Timestamps Opening Dialogue 0:00 Introductions 1:44 Infrapolitics and identity politics 6:15 Going from small acts of resistance to organized strategic initiatives 8:30 Movement towards culture-first politics 14:15 College campuses and the types of political action occurring contemporarily 20:55 Why is a racial narrative appealing to people in a position to shape the public? 27:54 Summarization of concepts covered so far Q&A Begins 32:12 Discussion universal student loan forgiveness and means testing 35:40 January 6th Storming in DC, policing and extremism 43:48 Obama 45:46 American Labor Party Renaissance? 52:29 Anthropocentrism, academia and neo-liberalism 57:00 Is there value in electoral organizing? Let’s examine Georgia’s senate flip 1:03:15 Framing of COVID’s effect on people of color in the media 1:05:48 Two party polarization and American democracy 1:08:45 Conclusion and Adolph L. Reed Jr's upcoming projects
Haha I love when Professor Reed apologizes after his answers. He never really needs to, but it is always endearing. Thanks for the interesting interview!
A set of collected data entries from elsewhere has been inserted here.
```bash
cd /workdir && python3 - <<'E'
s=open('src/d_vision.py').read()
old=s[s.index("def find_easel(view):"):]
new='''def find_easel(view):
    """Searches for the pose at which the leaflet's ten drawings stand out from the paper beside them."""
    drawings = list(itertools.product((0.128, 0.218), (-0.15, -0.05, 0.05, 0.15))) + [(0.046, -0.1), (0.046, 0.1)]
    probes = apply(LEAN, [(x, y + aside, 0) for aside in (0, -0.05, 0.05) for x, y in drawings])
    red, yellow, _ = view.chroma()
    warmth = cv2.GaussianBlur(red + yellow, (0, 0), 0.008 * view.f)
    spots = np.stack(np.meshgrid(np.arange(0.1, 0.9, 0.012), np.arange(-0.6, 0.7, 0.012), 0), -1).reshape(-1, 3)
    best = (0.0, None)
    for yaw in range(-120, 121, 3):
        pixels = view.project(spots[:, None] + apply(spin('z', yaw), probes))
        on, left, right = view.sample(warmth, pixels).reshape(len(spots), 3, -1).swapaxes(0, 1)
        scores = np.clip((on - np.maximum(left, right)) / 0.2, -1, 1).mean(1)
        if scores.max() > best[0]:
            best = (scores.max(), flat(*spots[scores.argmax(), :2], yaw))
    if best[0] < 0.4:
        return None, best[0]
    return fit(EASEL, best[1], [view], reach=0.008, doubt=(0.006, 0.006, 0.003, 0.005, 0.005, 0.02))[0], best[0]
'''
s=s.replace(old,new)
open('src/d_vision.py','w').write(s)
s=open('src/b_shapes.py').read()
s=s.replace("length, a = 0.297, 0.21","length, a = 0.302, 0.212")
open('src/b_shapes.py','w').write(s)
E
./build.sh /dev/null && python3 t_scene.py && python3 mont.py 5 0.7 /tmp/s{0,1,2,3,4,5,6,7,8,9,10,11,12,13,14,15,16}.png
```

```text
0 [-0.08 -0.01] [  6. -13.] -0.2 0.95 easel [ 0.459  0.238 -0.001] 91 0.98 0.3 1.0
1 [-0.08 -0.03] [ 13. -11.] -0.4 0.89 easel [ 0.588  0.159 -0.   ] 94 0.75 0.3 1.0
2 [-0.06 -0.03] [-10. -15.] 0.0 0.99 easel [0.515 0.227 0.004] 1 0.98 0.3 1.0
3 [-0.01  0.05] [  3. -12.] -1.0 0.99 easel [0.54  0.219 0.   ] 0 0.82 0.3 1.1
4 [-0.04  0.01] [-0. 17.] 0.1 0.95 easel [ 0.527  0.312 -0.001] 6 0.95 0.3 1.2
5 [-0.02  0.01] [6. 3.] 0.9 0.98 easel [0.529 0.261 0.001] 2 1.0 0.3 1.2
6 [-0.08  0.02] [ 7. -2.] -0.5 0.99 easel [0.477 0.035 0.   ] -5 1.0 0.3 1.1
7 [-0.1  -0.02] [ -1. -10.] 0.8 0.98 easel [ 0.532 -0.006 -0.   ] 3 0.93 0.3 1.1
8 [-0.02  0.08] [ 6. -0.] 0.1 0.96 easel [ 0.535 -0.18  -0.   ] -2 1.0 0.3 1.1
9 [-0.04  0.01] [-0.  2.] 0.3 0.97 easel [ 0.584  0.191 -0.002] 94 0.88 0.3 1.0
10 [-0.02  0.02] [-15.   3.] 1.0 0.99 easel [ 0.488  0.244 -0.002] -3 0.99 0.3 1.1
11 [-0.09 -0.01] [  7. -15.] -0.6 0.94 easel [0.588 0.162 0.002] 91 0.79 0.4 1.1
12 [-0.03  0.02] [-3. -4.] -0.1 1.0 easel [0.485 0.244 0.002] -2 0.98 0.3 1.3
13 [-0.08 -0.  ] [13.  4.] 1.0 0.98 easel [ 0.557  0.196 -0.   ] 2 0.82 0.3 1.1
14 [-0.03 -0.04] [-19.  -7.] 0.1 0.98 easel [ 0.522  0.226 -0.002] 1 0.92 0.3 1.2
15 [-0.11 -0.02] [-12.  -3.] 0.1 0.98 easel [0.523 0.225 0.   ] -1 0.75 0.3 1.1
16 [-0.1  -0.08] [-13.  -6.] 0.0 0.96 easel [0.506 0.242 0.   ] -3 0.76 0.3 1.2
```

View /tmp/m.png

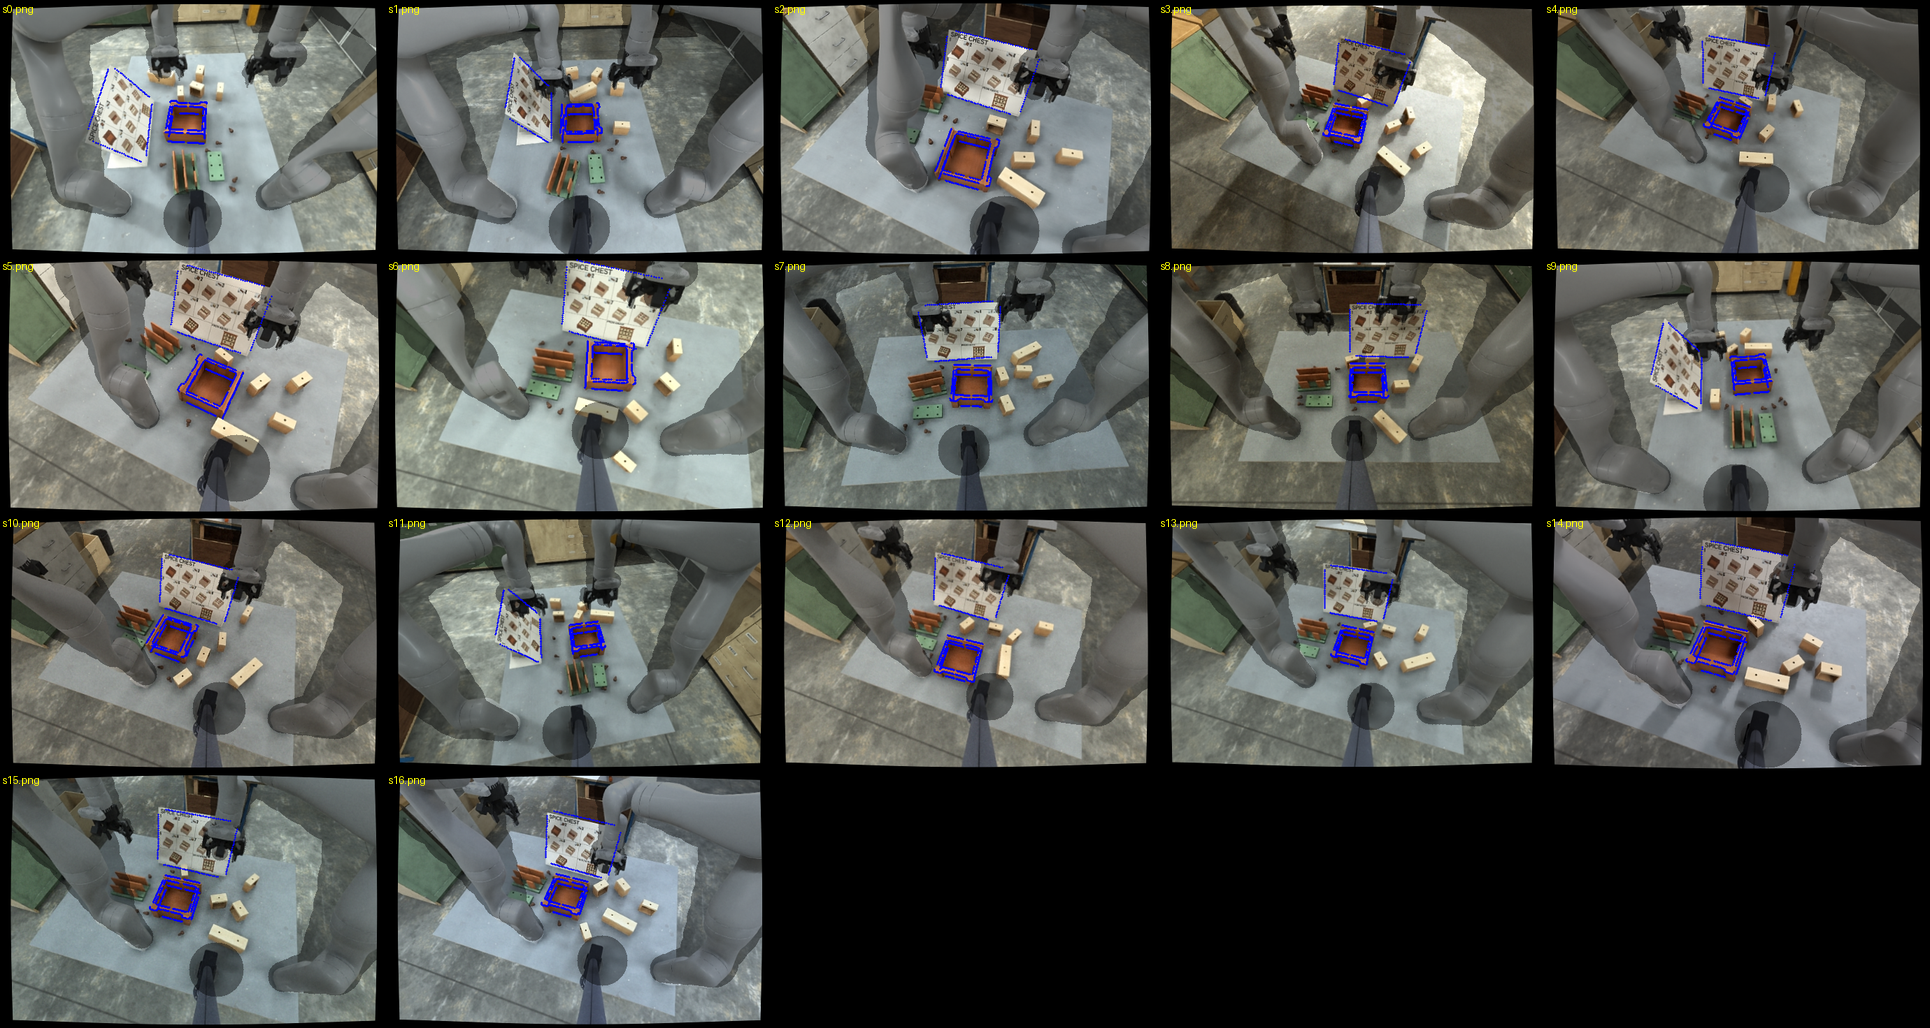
It seems like McDonald's program to place more black and Hispanics in its upper management (and programs like it) is sort of a "trickle down integration" that will help the working class as much as trickle down economics did.
Are you arguing, on that basis, that minorities should work in even smaller numbers in upper-management positions at those corporations and others like it? I apologize if I'm constructing a straw man, but the way you present your argument makes that inference highly plausible.
@@hughmac13 Think it's affirming the consequent - ceteris paribus, raytheon and management shouldn't exist, but it's probably better they don't discriminate while they do
@@hughmac13 I'm arguing that putting, as Cornell West does, "black faces in high places" does nothing to ensure a fairer workplace top to bottom and, moreover, satiates management that they are "woke." The point is that these organizations assume, like the country did after electing Obama, that having a black person at the top will filter down, but it never does.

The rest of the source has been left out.